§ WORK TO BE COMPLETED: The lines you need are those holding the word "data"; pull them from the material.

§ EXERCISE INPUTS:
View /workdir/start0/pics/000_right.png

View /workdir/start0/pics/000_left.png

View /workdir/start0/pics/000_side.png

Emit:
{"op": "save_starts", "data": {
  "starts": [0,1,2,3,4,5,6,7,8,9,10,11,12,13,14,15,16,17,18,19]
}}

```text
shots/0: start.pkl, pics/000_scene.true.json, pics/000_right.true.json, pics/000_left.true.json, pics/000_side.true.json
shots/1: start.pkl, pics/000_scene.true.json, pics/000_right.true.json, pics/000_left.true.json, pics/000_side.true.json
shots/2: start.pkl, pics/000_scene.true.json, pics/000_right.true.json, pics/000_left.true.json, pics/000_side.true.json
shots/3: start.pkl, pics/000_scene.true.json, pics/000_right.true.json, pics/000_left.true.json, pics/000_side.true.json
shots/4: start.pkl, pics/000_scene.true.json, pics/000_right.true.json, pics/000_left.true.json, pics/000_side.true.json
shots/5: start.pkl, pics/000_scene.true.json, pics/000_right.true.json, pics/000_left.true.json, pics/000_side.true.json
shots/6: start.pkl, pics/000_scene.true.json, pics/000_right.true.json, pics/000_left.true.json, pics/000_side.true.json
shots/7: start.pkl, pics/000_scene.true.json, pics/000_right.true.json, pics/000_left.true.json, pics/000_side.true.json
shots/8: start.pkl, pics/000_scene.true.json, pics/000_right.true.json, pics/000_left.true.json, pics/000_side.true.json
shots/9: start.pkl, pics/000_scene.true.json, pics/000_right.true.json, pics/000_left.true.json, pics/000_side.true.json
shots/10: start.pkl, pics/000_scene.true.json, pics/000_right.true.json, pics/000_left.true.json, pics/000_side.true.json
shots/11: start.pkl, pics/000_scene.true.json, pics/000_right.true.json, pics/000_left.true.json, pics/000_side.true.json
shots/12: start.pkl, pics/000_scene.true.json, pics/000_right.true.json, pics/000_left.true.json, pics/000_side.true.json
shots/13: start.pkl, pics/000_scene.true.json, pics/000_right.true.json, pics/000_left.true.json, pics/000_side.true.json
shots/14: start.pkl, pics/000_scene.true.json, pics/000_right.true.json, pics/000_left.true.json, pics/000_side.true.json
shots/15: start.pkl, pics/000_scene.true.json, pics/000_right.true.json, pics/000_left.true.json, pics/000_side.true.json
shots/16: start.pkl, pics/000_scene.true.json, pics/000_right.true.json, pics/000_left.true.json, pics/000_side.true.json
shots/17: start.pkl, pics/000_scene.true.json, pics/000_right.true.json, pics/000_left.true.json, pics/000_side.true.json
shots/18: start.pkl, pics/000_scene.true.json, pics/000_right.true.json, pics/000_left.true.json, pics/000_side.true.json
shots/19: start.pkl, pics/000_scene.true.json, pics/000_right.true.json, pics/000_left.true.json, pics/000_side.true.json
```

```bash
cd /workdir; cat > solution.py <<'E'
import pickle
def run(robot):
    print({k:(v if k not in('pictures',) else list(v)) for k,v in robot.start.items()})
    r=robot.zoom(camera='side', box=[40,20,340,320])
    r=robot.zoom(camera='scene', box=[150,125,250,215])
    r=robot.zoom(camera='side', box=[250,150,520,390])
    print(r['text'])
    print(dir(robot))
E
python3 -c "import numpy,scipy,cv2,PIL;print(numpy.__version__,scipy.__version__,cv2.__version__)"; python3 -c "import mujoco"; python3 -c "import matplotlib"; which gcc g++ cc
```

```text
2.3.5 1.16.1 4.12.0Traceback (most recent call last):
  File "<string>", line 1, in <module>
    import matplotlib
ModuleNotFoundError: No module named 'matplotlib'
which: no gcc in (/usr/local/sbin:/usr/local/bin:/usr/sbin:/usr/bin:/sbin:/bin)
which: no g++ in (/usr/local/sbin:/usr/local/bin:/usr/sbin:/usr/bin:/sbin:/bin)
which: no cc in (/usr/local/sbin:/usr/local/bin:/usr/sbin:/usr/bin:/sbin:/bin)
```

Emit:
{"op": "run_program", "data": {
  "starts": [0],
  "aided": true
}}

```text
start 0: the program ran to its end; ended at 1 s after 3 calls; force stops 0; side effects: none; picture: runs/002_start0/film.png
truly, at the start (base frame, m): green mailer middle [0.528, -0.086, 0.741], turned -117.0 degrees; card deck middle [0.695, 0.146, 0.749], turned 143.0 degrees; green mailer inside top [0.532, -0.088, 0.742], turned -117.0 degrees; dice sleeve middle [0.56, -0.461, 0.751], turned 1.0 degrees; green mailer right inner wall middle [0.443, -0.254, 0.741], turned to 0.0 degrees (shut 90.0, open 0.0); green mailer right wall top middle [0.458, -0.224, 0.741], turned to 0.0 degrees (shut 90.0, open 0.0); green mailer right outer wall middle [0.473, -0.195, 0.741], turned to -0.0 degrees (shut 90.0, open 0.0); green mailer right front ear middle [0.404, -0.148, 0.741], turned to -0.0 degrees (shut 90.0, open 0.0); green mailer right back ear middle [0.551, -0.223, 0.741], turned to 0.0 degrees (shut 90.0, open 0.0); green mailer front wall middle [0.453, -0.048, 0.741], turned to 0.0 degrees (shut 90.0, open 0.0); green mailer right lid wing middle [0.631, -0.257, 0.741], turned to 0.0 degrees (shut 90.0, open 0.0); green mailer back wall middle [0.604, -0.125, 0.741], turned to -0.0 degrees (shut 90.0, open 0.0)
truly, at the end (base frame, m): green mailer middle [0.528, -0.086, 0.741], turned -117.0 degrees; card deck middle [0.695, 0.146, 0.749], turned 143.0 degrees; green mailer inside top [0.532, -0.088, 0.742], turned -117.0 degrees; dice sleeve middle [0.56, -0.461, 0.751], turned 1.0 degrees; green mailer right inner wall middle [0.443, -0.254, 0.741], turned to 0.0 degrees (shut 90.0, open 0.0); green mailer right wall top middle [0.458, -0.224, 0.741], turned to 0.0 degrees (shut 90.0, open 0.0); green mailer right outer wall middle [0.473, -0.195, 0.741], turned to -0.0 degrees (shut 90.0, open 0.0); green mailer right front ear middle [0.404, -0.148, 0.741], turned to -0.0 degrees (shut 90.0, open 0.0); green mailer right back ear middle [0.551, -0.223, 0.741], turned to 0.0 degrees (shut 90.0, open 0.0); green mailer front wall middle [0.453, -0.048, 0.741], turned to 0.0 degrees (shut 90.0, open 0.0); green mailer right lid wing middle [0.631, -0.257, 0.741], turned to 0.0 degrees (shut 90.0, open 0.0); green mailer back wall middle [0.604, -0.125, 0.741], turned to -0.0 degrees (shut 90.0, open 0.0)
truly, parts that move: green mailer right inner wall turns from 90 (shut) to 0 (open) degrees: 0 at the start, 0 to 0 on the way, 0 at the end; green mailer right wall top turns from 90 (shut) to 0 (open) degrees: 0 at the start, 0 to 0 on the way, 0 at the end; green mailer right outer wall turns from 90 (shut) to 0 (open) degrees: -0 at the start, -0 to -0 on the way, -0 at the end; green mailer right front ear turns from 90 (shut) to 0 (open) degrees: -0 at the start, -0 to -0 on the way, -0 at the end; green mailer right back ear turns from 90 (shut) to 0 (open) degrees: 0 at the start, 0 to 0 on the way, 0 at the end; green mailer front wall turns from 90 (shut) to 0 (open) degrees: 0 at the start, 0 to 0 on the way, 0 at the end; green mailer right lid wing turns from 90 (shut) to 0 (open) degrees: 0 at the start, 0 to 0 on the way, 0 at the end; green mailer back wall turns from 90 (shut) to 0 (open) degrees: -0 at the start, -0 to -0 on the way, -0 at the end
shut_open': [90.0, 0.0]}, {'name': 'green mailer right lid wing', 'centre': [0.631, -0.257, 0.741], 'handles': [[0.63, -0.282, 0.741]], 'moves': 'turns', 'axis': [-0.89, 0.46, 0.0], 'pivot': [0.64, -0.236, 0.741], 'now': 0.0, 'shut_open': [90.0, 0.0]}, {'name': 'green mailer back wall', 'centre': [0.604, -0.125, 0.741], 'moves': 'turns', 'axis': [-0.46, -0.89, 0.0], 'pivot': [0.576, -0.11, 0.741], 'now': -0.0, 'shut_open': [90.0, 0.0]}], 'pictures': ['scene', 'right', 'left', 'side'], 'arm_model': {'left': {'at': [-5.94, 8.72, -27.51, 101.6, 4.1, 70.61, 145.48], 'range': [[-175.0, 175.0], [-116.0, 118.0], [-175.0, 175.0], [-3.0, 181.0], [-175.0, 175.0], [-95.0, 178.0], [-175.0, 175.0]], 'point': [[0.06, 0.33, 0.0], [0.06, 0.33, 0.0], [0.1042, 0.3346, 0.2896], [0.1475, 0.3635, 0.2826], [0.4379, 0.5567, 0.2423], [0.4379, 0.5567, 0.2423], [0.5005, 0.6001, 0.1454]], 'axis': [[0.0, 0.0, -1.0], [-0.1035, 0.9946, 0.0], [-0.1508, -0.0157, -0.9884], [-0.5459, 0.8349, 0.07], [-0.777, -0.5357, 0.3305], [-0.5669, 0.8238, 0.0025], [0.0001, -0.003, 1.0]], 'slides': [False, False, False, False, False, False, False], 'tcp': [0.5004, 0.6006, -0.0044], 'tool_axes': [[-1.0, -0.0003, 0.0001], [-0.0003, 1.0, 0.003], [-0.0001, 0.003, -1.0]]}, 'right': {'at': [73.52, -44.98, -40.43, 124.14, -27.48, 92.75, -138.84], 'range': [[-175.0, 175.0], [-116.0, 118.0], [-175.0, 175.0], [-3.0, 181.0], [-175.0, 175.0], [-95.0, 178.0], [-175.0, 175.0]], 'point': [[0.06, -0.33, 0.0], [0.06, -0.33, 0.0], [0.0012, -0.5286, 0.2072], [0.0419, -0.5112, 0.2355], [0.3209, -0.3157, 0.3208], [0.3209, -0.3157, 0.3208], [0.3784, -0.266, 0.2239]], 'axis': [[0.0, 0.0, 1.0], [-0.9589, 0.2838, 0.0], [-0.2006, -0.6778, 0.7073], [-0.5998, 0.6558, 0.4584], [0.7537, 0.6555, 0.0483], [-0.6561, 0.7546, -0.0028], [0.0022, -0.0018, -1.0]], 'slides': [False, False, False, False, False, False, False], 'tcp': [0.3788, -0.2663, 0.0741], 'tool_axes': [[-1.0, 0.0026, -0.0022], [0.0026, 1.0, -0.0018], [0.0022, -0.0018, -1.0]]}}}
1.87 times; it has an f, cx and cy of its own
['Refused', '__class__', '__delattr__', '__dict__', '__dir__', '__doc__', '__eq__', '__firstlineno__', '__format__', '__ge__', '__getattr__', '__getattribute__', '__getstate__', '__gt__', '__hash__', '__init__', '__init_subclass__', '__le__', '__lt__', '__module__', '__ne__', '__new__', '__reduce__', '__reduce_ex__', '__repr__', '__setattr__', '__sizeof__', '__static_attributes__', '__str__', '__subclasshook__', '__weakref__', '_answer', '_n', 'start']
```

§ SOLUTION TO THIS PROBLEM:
{"op": "save_starts", "data": {
{"op": "run_program", "data": {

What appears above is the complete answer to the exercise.